En ce qui concerne le risque de dépendance, nous évitons, si cela est possible, d'avoir des parts de marché trop importantes concentrées sur un même fournisseur. Nous essayons surtout de faire grandir nos fournisseurs en leur permettant de développer du business avec d'autres groupes. Et si le risque de dépendance est trop important, nous mettons en place des plans d'action.

> Parlons digitalisation. Où en êtes-vous ?

Nous avons la chance d'avoir chez Michelin un ERP standard qui couvre tous les pays. Cet ERP alimente des logiciels spécifiques aux achats ; nous travaillons avec Ivalua dont nous utilisons certaines briques comme suivi fournisseurs, savings, contract management, spent... Notre approche est, là aussi, mondiale, avec un système similaire dans tous les pays.

Nous avons encore de nombreux besoins à couvrir ; nous sommes en train de déployer des portails fournisseurs et des catalogues en ligne. Nos équipes travaillent actuellement sur ces sujets. Ainsi, nous venons de lancer en Europe, pour commencer, un système de réception des factures par PDF qui nous a permis d'abaisser les temps de réception et d'améliorer les délais de paiement. Nous visons 92 % des factures payées à temps car, ne rêvons pas, 100 % est impossible. Il y aura toujours des impondérables.

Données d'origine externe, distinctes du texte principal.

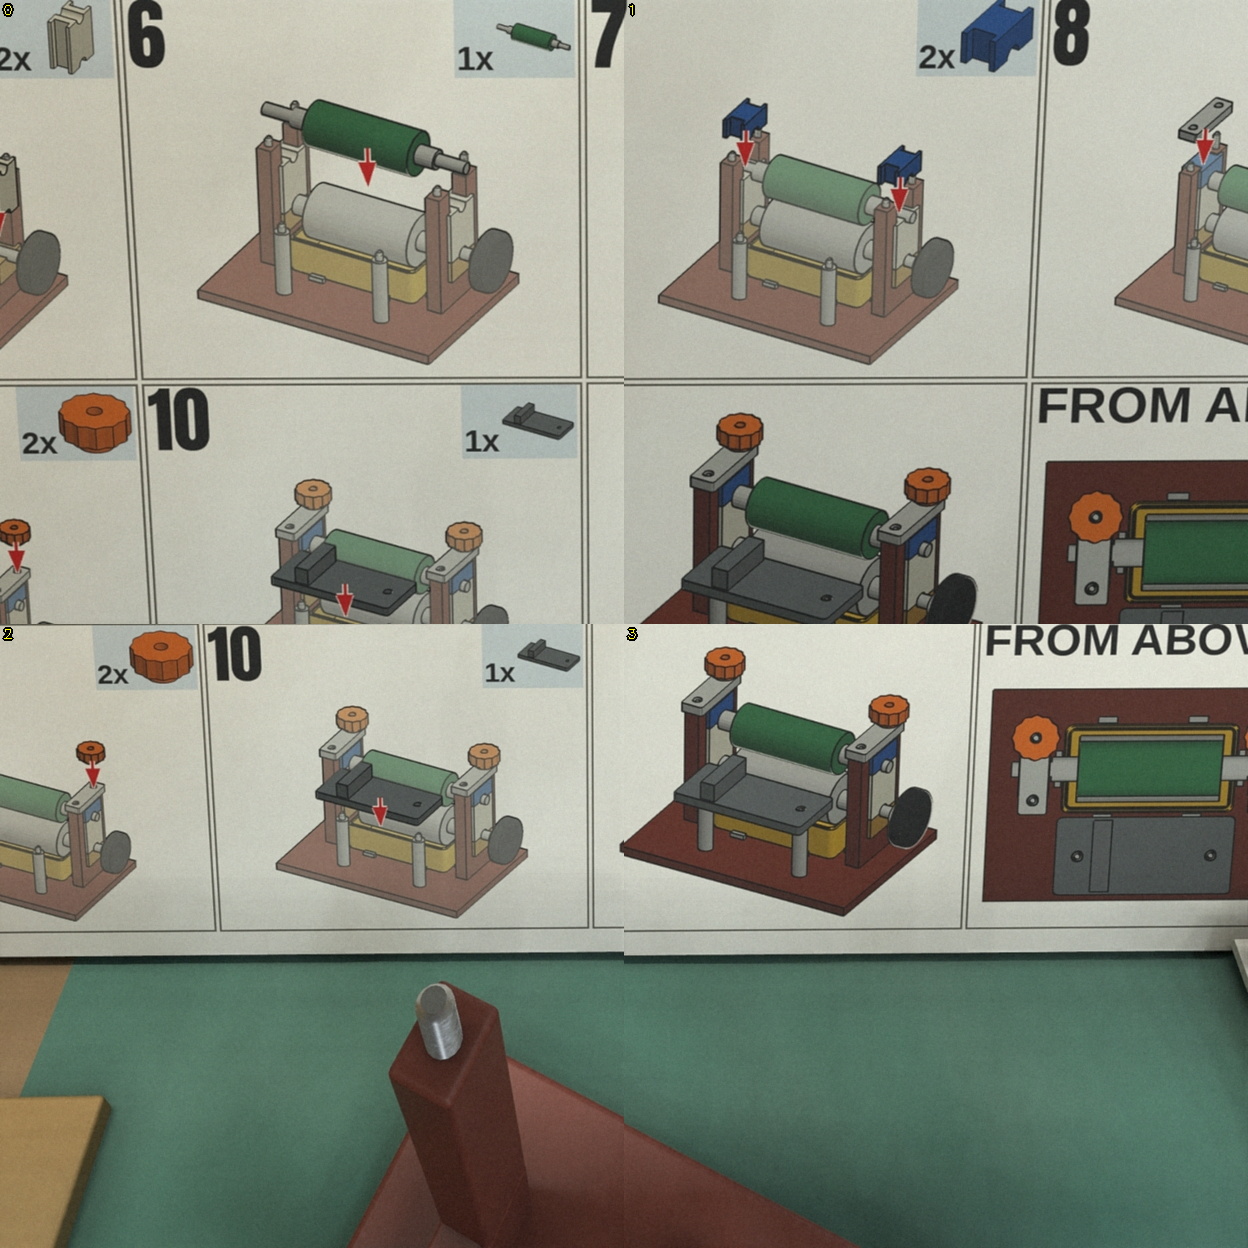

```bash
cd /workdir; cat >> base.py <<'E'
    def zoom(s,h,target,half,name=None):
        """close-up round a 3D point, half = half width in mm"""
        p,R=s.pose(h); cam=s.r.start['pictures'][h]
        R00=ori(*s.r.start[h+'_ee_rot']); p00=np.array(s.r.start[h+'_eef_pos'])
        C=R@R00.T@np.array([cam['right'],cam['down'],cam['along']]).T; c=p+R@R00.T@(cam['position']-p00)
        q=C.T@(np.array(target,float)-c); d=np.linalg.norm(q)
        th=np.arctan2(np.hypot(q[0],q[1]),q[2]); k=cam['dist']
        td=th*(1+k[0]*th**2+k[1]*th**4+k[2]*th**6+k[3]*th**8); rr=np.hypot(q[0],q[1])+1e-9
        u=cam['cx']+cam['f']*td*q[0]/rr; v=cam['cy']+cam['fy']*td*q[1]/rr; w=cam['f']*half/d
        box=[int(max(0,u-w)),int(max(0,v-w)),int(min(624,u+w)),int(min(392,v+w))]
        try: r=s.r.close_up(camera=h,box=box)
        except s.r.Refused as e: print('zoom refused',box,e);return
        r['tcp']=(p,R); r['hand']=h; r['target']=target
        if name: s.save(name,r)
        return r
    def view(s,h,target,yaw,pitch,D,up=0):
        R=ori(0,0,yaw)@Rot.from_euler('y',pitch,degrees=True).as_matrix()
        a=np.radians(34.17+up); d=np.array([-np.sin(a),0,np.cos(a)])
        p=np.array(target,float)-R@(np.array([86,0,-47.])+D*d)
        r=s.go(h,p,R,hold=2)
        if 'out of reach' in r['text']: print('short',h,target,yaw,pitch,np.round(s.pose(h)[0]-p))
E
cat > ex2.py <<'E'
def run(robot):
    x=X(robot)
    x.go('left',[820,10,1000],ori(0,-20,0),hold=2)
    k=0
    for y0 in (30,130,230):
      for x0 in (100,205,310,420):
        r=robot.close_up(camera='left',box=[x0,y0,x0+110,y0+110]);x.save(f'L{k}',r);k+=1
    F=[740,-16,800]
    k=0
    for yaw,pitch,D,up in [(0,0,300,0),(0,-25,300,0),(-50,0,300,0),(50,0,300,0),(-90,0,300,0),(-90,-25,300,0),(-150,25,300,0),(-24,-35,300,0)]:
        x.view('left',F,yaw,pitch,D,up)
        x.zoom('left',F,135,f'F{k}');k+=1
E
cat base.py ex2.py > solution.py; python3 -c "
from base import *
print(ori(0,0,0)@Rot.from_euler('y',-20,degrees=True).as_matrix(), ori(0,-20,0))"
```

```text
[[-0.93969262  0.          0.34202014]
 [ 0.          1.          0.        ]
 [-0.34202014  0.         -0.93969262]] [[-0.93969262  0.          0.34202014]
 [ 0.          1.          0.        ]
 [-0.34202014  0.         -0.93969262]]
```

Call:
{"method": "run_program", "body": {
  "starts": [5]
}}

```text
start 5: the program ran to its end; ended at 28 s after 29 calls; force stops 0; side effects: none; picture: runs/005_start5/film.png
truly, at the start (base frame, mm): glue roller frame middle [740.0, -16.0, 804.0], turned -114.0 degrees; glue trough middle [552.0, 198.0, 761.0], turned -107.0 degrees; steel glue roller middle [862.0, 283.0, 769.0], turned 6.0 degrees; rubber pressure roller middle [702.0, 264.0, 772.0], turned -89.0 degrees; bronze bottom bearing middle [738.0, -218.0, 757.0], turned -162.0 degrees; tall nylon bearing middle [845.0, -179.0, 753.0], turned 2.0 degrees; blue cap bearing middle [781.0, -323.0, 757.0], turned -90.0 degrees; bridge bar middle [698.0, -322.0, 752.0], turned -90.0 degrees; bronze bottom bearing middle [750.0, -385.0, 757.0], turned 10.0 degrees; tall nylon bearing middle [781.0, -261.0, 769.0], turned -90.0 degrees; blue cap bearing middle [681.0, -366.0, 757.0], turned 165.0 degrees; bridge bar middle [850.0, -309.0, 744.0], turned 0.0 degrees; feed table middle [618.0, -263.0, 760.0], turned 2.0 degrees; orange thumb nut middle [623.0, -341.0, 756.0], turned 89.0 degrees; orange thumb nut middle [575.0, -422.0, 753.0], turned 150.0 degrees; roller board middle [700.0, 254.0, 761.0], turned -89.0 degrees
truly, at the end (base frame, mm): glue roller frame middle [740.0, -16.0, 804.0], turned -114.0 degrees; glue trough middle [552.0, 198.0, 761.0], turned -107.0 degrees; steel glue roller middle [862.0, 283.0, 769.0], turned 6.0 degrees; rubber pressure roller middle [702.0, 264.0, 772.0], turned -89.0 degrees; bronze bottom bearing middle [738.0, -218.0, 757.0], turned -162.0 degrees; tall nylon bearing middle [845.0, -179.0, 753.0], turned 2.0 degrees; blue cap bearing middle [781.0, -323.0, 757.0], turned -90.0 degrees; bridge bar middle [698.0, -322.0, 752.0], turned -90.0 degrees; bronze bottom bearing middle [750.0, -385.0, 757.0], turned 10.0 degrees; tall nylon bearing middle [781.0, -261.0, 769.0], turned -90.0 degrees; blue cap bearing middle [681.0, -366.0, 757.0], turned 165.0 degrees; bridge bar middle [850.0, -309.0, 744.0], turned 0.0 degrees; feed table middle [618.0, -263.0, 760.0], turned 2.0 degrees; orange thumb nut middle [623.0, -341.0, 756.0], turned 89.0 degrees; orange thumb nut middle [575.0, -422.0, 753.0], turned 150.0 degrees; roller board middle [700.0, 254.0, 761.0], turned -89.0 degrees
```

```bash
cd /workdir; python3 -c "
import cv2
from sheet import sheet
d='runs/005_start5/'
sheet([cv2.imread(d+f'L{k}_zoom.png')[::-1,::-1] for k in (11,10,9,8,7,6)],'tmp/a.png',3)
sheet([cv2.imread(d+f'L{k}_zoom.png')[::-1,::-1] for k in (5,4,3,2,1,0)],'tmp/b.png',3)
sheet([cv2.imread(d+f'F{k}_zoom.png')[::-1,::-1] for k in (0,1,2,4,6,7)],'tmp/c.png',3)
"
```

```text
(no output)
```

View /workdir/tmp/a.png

> Comment abordez-vous la question de la data ? L'utilisez-vous, par exemple, pour connaître la structure des coûts des produits que vous achetez ?

Pour les produits importants, en particulier les matières premières, nous avons une approche qui nous permet, pour chaque produit, de connaître le détail de son coût de fabrication. Connaître la structure des coûts permet de mieux négocier. En particulier, comme nous avons nous-mêmes des usines de produits semi-finis, nous avons une assez bonne idée de la structure du coût de certains produits. Les acheteurs doivent travailler à la fois sur les analyses marchés et les analyses de coût. Mais un bon acheteur doit aussi avoir un bon relationnel, être dans l'empathie, avoir l'intelligence des situations pour comprendre les intérêts de chacun, les déchiffrer, et répondre aux besoins. Le respect des fournisseurs est très important pour moi.

> Quel est votre prochain challenge ?

Certainement le contrôle de notre supply chain, et en particulier le respect par nos fournisseurs de nos valeurs RSE. Sur un autre plan, la direction générale de Michelin nous demande, depuis quelques années, d'aller plus loin sur d'autres sujets comme le challenge des spécifications elles-mêmes si nous jugeons qu'elles conduisent à des surcoûts.

Bio Luc Minguet Group Chief Procurement Officer chez Michelin

Nommé Chief Procurement Officer du groupe Michelin en septembre 2011, il pilote l'ensemble des achats du groupe dans le monde. Il a occupé plusieurs postes de cadre supérieur au sein de Michelin et d'autres entreprises internationales. Depuis septembre 2007, il était président de l'activité génie civil. Précédemment, il était directeur général de l'activité poids lourds de Michelin en Amérique du Nord.

Auparavant, il a travaillé pour le groupe Royal Dutch Shell dans divers pays dont la France, le Royaume-Uni, l'Espagne, les Pays-Bas, les États-Unis, l'Afrique de l'Ouest... Il y a occupé des fonctions de direction générale, des rôles financiers et a été responsable des fusions-acquisitions.

Après ces expériences et avant de rejoindre Michelin, il était membre du comité exécutif du groupe Valeo en charge du marché mondial de l'après-vente et de la distribution.

Diplômé d'une grande école d'ingénieurs, il possède un master en économie, un DESS en droit international et un certificat de corporate finance de la London Business School.